Franklin was fifty before he fully entered upon the study of
Natural Philosophy. Dryden and Scott were not known as authors
until each was in his fortieth year. Boccaccio was thirty-five
when he commenced his literary career, and Alfieri was forty-six
when he began the study of Greek. Dr. Arnold learnt German at an
advanced age, for the purpose of reading Niebuhr in the original;
and in like manner James Watt, when about forty, while working at
his trade of an instrument maker in Glasgow, learnt French, German,
and Italian, to enable himself to peruse the valuable works on
mechanical philosophy which existed in those languages. Thomas
Scott was fifty-six before he began to learn Hebrew. Robert Hall
was once found lying upon the floor, racked by pain, learning
Italian in his old age, to enable him to judge of the parallel
drawn by Macaulay between Milton and Dante. Handel was forty-eight
before he published any of his great works.
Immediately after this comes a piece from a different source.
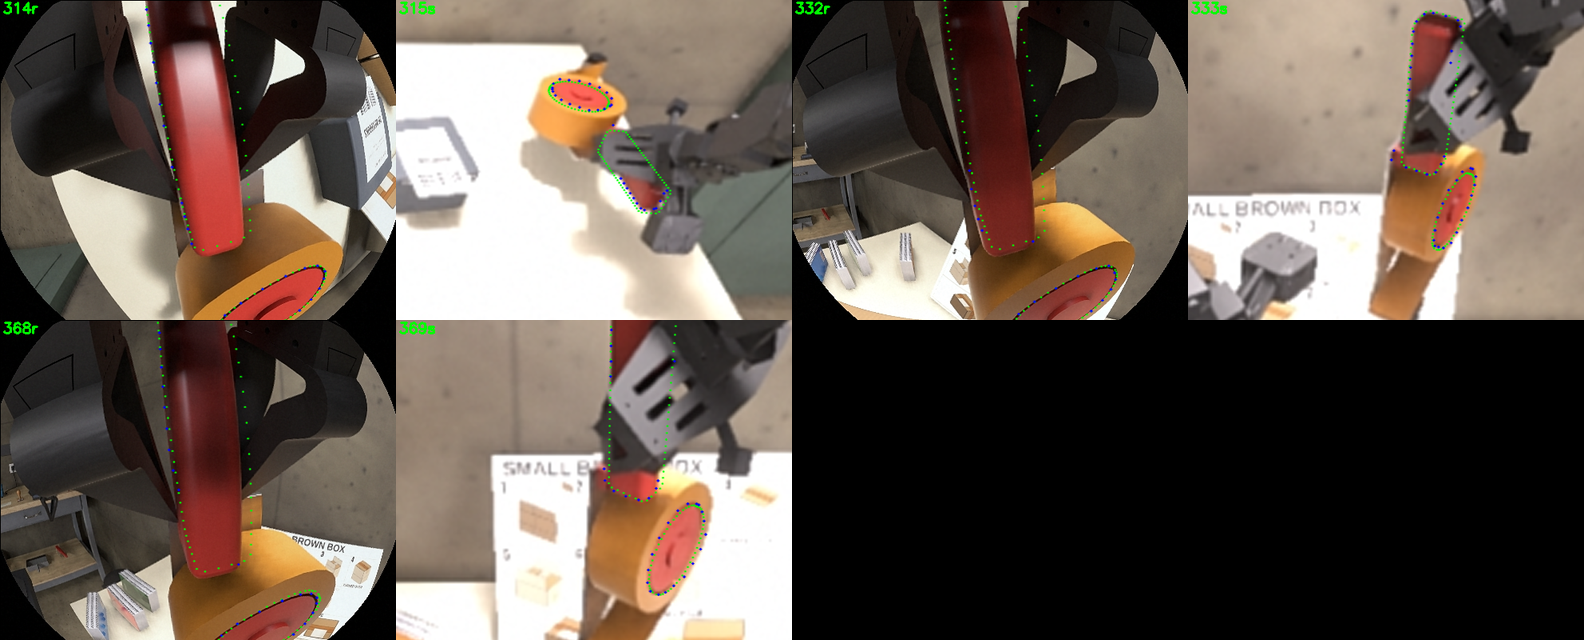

Indeed hundreds of
instances might be given of men who struck out an entirely new
path, and successfully entered on new studies, at a comparatively
advanced time of life. None but the frivolous or the indolent will
say, "I am too old to learn." {31}
And here we would repeat what we have said before, that it is not
men of genius who move the world and take the lead in it, so much
as men of steadfastness, purpose, and indefatigable industry.